Inauguration Day - Cairo View

I had hoped to have a satellite dish installed during our first week here in Cairo so that we could watch the presidential inauguration. This was not to be.

To get some coverage, we hooked our TV into the cable I had pre-wired through the apartment. This gave us enough antenna to pull in about ten local stations. One station, Nile TV, appeared to be ready to cover the inauguration live so we settled back to watch.

The station's coverage looked pretty much like any other television news operation. They had an attractive female anchor:

And she deferred to a pair of "talking heads," one female and one male.

The lady appeared to be part of the news operation while the male seemed like an "expert."

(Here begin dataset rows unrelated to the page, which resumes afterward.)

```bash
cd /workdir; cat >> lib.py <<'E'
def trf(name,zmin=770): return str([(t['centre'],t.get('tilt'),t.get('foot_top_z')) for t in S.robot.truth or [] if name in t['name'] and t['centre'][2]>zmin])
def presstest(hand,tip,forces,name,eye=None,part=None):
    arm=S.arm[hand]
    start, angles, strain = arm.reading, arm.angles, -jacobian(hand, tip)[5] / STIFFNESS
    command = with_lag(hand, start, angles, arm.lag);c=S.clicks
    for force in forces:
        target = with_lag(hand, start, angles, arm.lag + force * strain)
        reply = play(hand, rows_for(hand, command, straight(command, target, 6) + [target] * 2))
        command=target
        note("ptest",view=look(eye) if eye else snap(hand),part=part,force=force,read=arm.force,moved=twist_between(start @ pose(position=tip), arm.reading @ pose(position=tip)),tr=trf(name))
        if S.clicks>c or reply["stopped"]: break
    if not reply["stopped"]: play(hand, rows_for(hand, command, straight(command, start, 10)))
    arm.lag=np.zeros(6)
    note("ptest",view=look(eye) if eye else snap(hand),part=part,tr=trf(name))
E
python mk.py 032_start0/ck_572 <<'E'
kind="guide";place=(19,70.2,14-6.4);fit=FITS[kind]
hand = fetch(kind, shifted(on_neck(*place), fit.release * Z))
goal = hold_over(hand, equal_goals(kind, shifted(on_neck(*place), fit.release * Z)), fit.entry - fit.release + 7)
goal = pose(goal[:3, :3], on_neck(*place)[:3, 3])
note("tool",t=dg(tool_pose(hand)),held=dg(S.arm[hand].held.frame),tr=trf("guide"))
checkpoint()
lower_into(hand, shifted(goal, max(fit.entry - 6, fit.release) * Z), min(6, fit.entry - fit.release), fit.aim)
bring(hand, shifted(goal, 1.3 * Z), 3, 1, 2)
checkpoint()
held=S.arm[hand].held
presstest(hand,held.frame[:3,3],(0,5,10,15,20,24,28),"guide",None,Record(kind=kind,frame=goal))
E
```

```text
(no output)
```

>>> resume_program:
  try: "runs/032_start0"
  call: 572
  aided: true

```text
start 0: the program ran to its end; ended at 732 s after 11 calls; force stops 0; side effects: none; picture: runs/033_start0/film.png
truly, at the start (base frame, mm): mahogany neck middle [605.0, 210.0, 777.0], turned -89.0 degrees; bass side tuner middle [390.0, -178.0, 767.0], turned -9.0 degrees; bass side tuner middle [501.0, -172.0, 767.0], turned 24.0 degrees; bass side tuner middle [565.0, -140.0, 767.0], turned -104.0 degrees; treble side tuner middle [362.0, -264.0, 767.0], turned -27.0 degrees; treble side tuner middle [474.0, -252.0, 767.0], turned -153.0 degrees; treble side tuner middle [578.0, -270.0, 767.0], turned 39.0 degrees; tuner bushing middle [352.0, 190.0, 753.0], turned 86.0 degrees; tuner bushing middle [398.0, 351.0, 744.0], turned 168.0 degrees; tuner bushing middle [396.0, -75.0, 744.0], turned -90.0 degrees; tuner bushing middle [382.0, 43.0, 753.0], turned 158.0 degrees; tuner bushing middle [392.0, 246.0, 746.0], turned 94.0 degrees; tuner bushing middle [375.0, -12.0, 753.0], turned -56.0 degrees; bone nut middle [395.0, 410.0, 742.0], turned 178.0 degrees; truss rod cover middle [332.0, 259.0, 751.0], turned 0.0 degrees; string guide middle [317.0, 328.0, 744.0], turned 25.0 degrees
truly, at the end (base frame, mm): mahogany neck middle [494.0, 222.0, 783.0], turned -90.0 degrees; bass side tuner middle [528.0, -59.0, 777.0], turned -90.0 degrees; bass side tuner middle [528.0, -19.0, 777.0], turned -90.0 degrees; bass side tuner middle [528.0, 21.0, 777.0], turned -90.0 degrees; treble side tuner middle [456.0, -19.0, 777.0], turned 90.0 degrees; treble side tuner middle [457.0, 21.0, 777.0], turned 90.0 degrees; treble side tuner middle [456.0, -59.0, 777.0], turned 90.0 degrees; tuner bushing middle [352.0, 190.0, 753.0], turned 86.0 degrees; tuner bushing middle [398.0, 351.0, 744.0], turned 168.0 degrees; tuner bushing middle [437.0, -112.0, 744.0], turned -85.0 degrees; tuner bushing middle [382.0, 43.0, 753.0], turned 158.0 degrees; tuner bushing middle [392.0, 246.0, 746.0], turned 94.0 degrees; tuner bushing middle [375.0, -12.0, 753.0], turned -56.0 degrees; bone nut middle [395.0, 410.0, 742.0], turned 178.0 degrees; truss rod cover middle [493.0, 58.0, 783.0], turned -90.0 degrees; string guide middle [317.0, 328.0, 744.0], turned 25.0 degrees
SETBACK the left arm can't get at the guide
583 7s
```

There was at least an hour of coverage before events moved to the capitol building. The pair of commentators filled the time with their conversation - usually in front of a split screen with the left half labeled "Washington" and the right half labeled "Cairo."

Finally we watched full screen as former presidents arrived on the scene.

George Bush, "the father" as he is known by our friends here is still popular.

Jimmy Carter is exceptionally popular with Egyptians:

George "double Bush" as our friends say, on the other hand, is not at all popular.

And, as I've indicated before, President Obama is very popular and people here have high expectations for him.

When the actual inaugration began, our commentators disappeared and we were treated to a simulataneous translation into Arabic of the speakers' words. We couldn't make out much of the English being spoken but certainly recognized the Lord's Prayer when Rick Warren got to that point. I wish I spoke enough Arabic to understand that.

It was clear what was happening at this point although we couldn't hear Justice Roberts flub his line.

Aretha was not translated!

Mercifully, we didn't have to listen to that lady who was "stiching up a hem."

The quick look backwards from the now former president was our cue to turn off the TV.

Watching an inauguration from another country makes you realize how lucky we are to live in America where transitions of power are smooth and the rest of the world cares enough to show the event live on their local stations.

Numerous people asked if we saw the event so we know that they were interested.